Quiero decirles que nada de esto pasa. El lunes llega y nos
encuentra “hinchadas” otra vez, nos sentimos pesadas, nos duele la panza de
todo lo que morfamos, otra vez la ropa maldita que no entra. Pero bueno vamos a
empezar con “la promesa”.
Estamos en el desayuno, todo bárbaro. Hasta ahí la dieta se
cumple al pie de la letra. Infusión con tostada con queso descremado y todas
esas cosas light que uno puede comer. De repente a media mañana o al mediodía ya
estamos con hambre. Primer problema. Si estamos en una oficina, olvídense de ir
a comprar ensalada y gastar fortuna en dos hojas verdes y un tomate. Si pedimos
tenemos que pedir algo “livianito”. Por lo general confundimos livianito con
poco. Y terminamos pecando con una empanada o una porción de tarta. La tarta es
tramposa. Parece light pero está hecha con aceite, manteca, salsa blanca,
verdura, y masa. O sea. Harinas.
Primer pifiada adentro. Ahora si no trabajas y estás en tu
casa, pasa lo mismo. Porque estás ahí y sabes que no quieres comer ensalada. Y si
la comes seguro vas a sentir que tenes que comer una galletita dulce o algo
como para sentirte plena. Qué difícil es cuidarse.
Bueno si resistís esa tentación, ya es in golazo. Ahora viene
el temita de la actividad física. Sabes que tenes que hacer gimnasia pero te da
calor, te cansa, no tenes ganas, te duele algo. Siempre una excusa para no
hacer gimnasia.
Empezas diez minutos en la bicicleta fija. Te sentís agotada,
queres morir. Miras el tiempo y no se
pasa más. Para mí es a propósito. Nos gusta sufrir. Viste que cuando miras la
novela se te pasa volando el tiempo. Pero
acá es distinto, el minuto dura una eternidad.
De a momentos sentís que las piernas son de goma y no das más.
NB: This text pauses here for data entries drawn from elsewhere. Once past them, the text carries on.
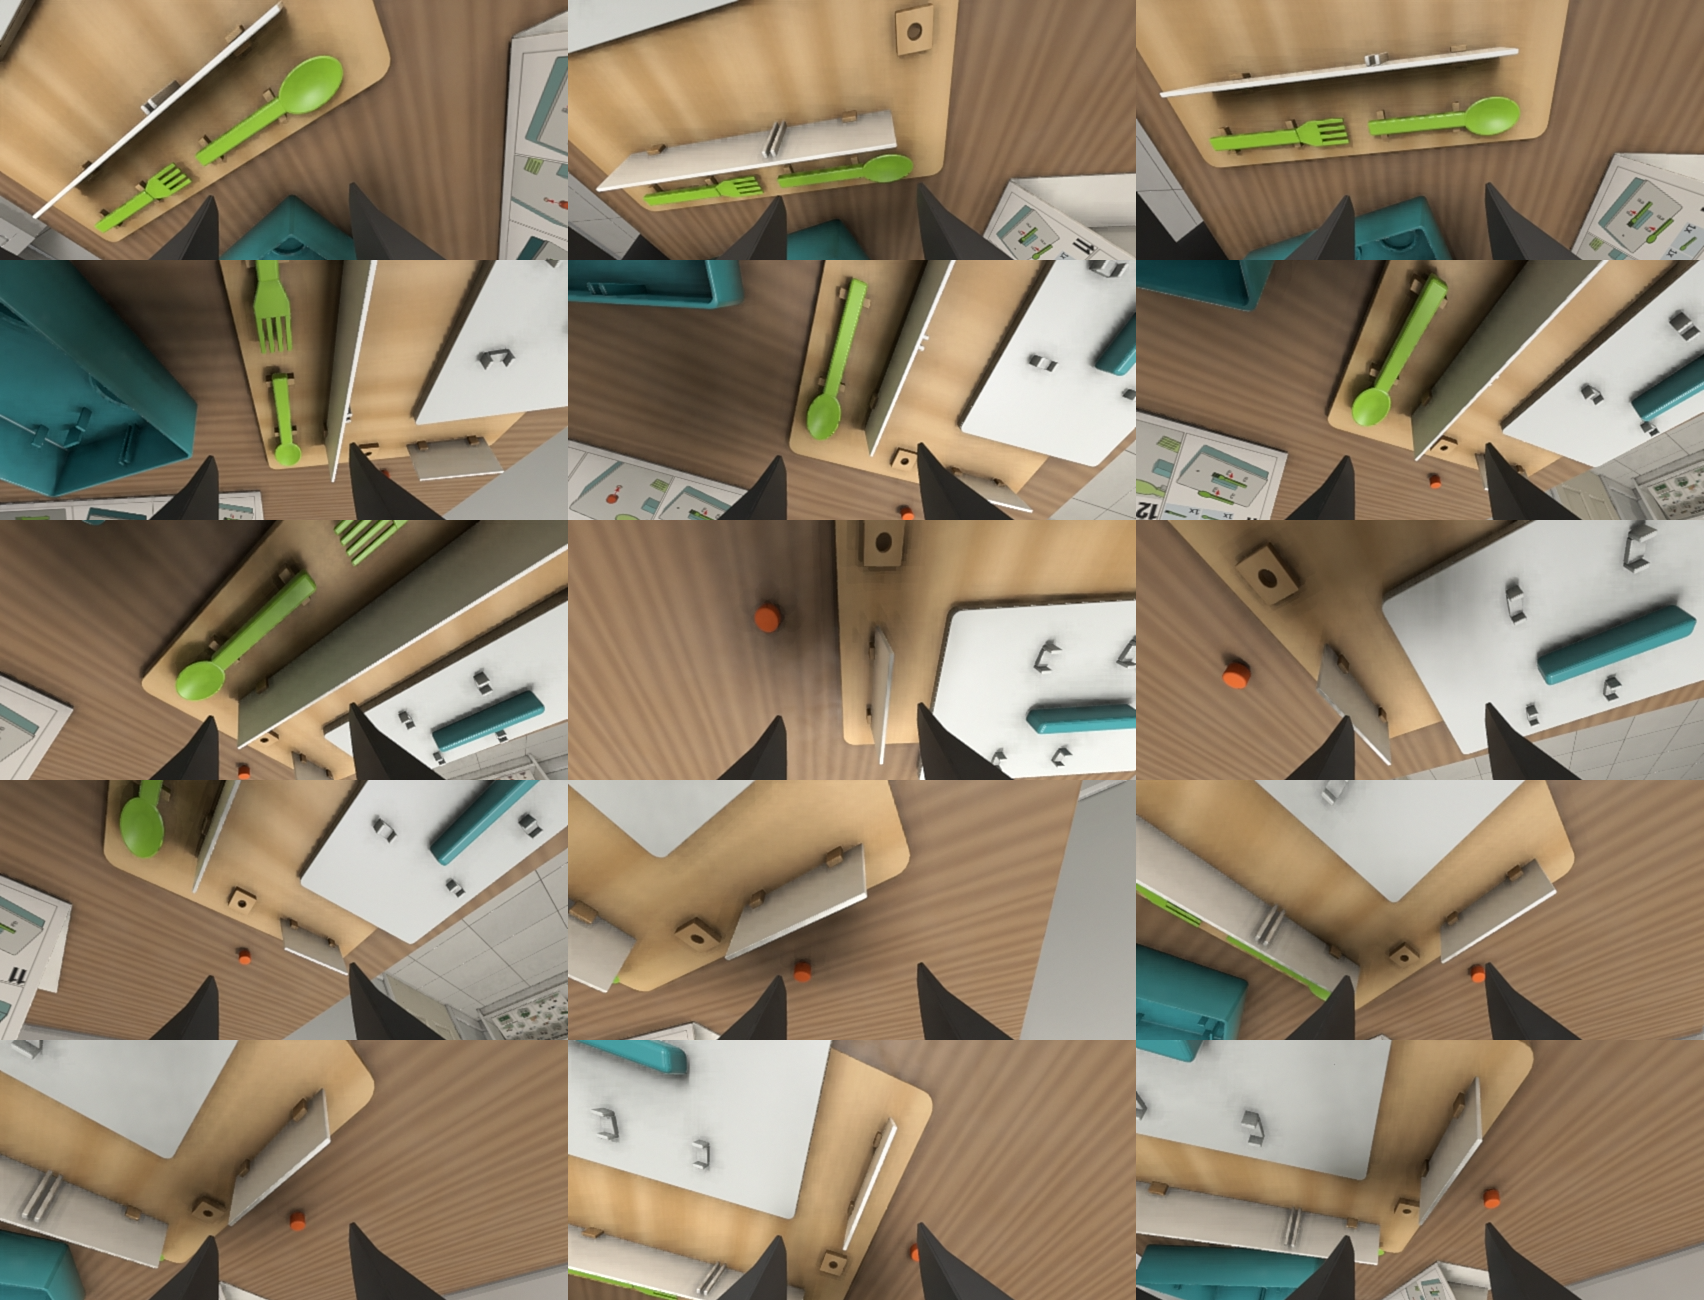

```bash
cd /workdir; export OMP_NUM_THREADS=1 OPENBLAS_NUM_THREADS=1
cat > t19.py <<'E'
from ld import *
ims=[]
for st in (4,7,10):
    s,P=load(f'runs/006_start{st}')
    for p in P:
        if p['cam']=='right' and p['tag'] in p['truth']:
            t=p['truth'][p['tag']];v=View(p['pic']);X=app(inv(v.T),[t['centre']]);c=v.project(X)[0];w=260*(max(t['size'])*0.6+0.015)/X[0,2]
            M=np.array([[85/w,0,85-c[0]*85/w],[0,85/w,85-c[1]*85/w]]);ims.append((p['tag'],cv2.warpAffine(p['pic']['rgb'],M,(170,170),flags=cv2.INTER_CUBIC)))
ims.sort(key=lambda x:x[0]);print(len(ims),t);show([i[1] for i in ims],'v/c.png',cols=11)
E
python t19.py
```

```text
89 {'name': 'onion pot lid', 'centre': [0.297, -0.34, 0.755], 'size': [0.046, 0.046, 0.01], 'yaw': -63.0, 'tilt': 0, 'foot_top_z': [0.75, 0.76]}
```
Ponele que llegaste a hacer cuarenta minutos. Considérate plena si llegas. Porque
en el medio ya te acalambraste, te falto al aire y llegaste con la última gota
de nafta.
De repente sentís que sos toda una deportista. Porque hiciste
solamente 40 minutos de caminata intensa. Ni siquiera trotaste, no corriste. Pero
ahí estas vos diciéndote mentiras: bien lo logre! Hice deporte!
Y eso es la muerte, porque es ahí cuando te empezas a dar
gustos porque ahora sos “deportista”. Entonces decís: bueno me como una
ensalada de fruta porque hice gimnasia tengo que reponer energía, bueno me como
una milanesa porque tengo que reponer energía, bueno me como una ensalada
porque tengo que reponer energía.
Y ahí vas sumando sumando sumando y resulta que esos 40 minutos de gimnasia no sirvieron
para nada. Otra vez estás vos ahí, consumiendo comidas light tratando de
engañarte pensando que no engordan, pero todos sabemos que el exceso engorda.
Así es como tú lunes termina deprimido y el martes tiras
todo por la borda. O seguís con ese ritmo durante una semana que es lo máximo que
alcanzas para hacer una dieta. Después de la dieta viene la otra mentira
obligatoria que te decís: bueno está bien, el lunes arranco pero “cuidándome”.
“cuidarse” es como el pase libre a comer de todo sin medida.
Es la previa al boliche. Es el pre derrape. Así que no te deprimas. Cuando te
pase, podes reemplazar el: “el lunes me cuido” por “el lunes empiezo la dieta
estricta, sí.
Y así podes engañar a tu estomago un par de semanitas hasta
que empieces a ver más cercano ese pantalón que antes no entraba y también vas
a ver como tu silueta empieza a recuperar si forma natural. Cuesta cuidarse
pero no hay nada más lindo que llegar a la meta, aunque te caigas doscientas
veces. Lo importante es no dejarse vencer.
Las dietas se rompen, lo que no puede romperse es un pantalón
porque ahora ya no te entre. Lo importante es seguir intentando…persevera y
triunfarás dice el dicho…bueno. A seguir intentando que tenemos que vernos
bella para el verano (tenemos un año de ventaja).